TEL AVIV, Israel, May 17, 2023 /PRNewswire/ -- Arbe Robotics Ltd. (NASDAQ: ARBE) ("Arbe"), a global leader in perception radar solutions, today announced financial results for its first quarter, which ended March 31, 2023.
Key Q1 and Recent Company Highlights:
This quarter, significant steps have been taken towards production and revenue growth through collaboration with Tier 1s and leading car manufacturers aiming to adopt Arbe's technology for enhancing safety and autonomy in their next-generation platforms.
"We are proud of the progress that we made in the first quarter, highlighted by the successful establishment of a production line for radar systems based on our chipsets at Weifu," said Kobi Marenko, Chief Executive Officer. "Arbe and Weifu have signed a strategic agreement with DiDi Global's autonomous freight company, KargoBot. This cooperation platform aims to drive the development of cutting-edge technological products and expedite the commercialization of autonomous driving solutions within the logistics and freight sector.
"Furthermore, we are thrilled by the significant milestones achieved by the Tier 1 suppliers we work with in engaging potential customers across Europe, the U.S., and Asia. These accomplishments instill confidence in our strong position for sustained growth and reaffirm our commitment to securing four OEM selections by the end of 2023," concluded Marenko.
First Quarter 2023 Financial Highlights
Revenues for Q1 2023 were $0.4 million, a decrease from $0.9 million in Q1 2022. Revenue was in line with expectations given Arbe's decision to shift focus to chips for production. Backlog as of March 31, 2023, was $0.4 million, not including the previously announced HiRain preliminary order.
Gross margin for Q1 2023 was 11%, compared to 56.1% in Q1 2022, mainly related to economy of scale.

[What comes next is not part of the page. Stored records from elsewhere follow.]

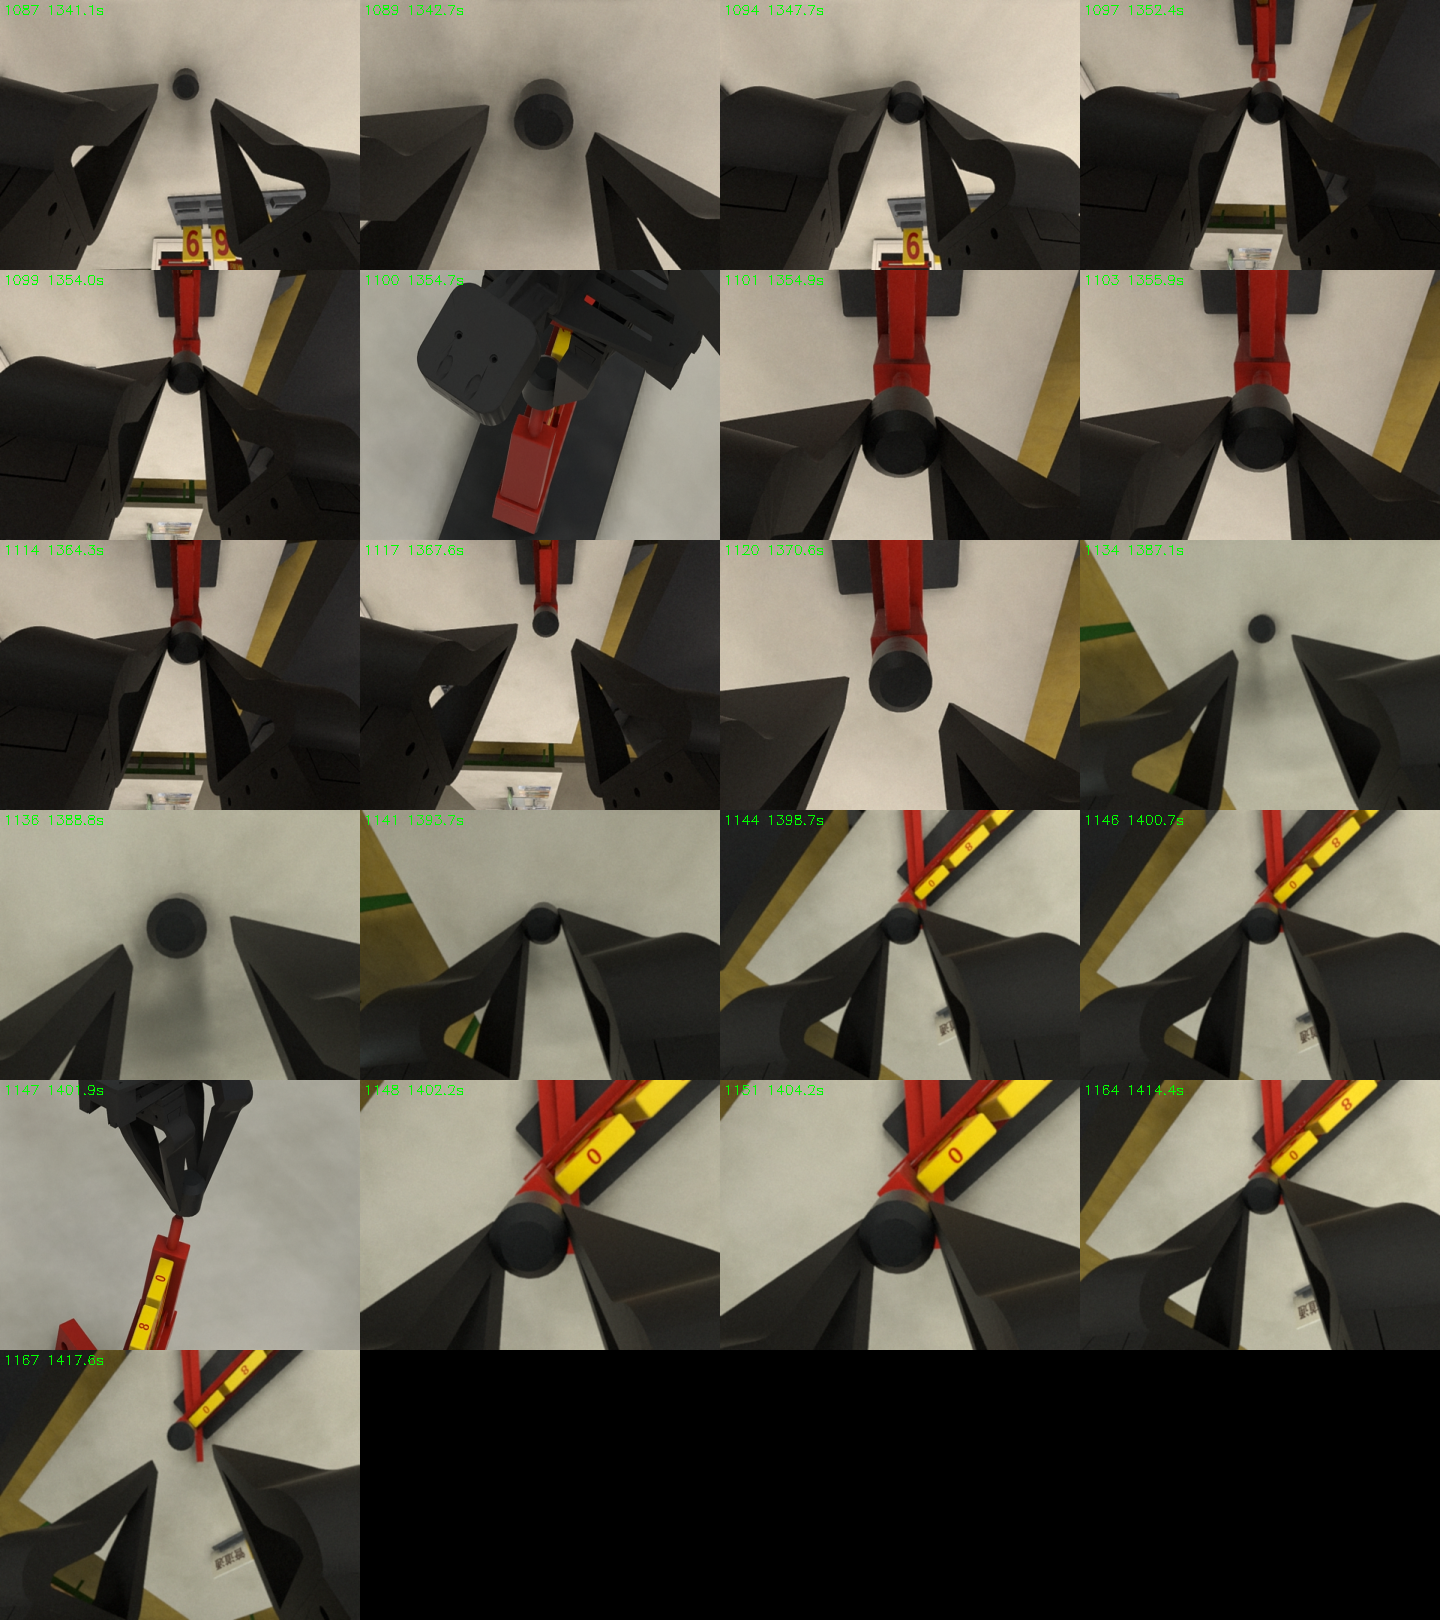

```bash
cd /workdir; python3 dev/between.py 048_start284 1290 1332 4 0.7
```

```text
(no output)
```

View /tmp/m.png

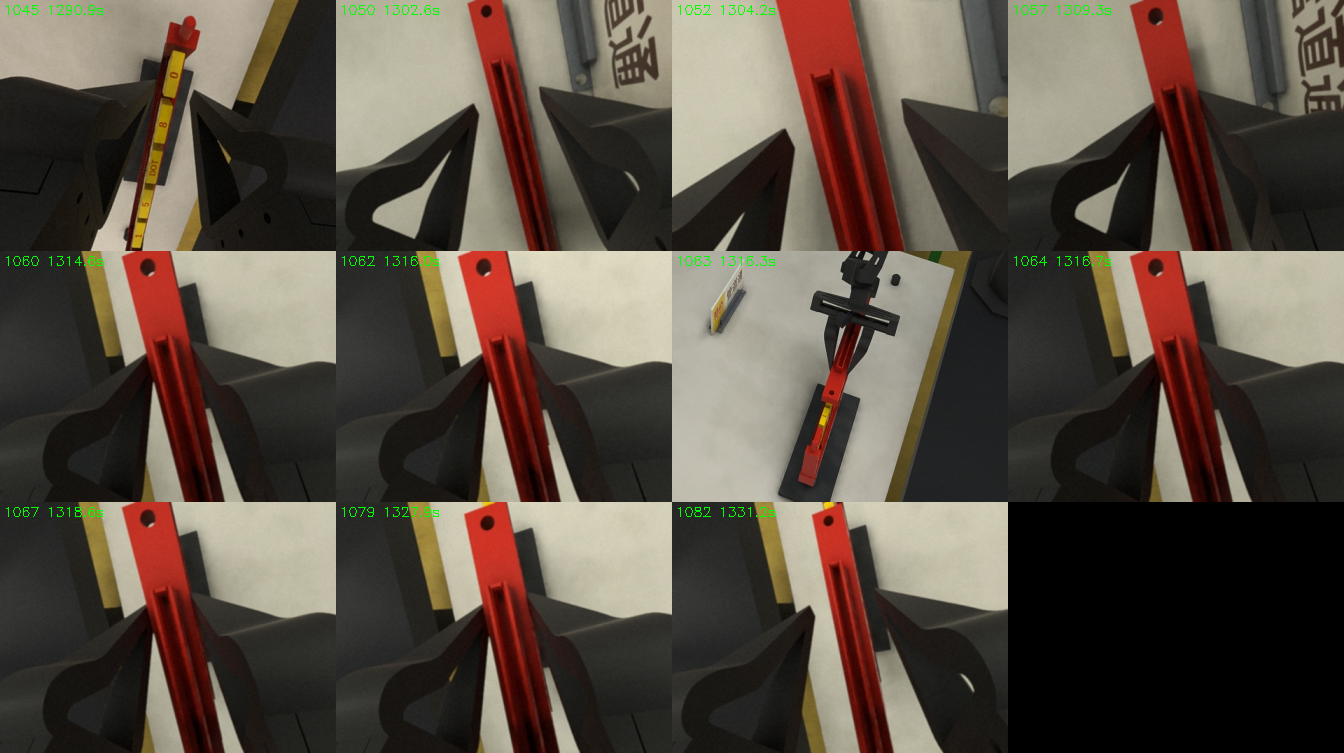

Operating expenses in Q1 2023 were $10.7 million, compared to $11.1 million in Q1 2022. The decrease in operating expenses was primarily driven by a decrease in general and administrative expenses from $2.1 million in Q1 2022 to $1.6 million in Q1 2023 and a decrease in sales and marketing expenses from $1.2 million in Q1 2022 to $0.9 million in Q1 2023. The decrease was primarily related to favorable exchange rate, and to a lesser extent, due to labor cost.
The decrease was partially offset by an increase in research and development expenses from $7.8 million in Q1 2022 to $8.1 million in Q1 2023. The increase resulted from our continuing investment efforts as we progress toward production, supported by favorable exchange rate impact. As a result, our operating loss remained unchanged from Q1 2022 at $10.6 million.
Net loss in the first quarter of 2023 increased to $9.9 million, compared to a net loss of $7.9 million in the first quarter of 2022. Net loss in Q1 2023 included $0.7 million of financial income, mainly related to favorable exchange rates and interest from deposits. Net loss in Q1 2022 reflected financial income of $2.8 million, mainly related to warrant revaluations.
Adjusted EBITDA, a non-GAAP measurement which excludes financial expense/income and expenses for non-cash share-based compensation and for non-recurring public offering expenses, for Q1 2023, yielded a loss of $8.4 million, compared to a loss of $8.5 million in the first quarter of 2022.
Balance Sheet & Liquidity
As of March 31, 2023, Arbe had $44.9 million in cash and cash equivalents with no debt.
Outlook
Management reiterated the full year outlook for the period ending December 31, 2023. Based on current estimates:
Conference Call & Webcast Details
Arbe will host a conference call and webcast today at 8:30 am ET. Speakers will include Kobi Marenko, Chief Executive Officer, Co-Founder and Director, and Karine Pinto-Flomenboim, Chief Financial Officer. The Company encourages participants to pre-register for the conference call here. Callers will receive a unique dial-in upon registration, which enables immediate access to the call. Participants may pre-register at any time, including up to and after the call start time.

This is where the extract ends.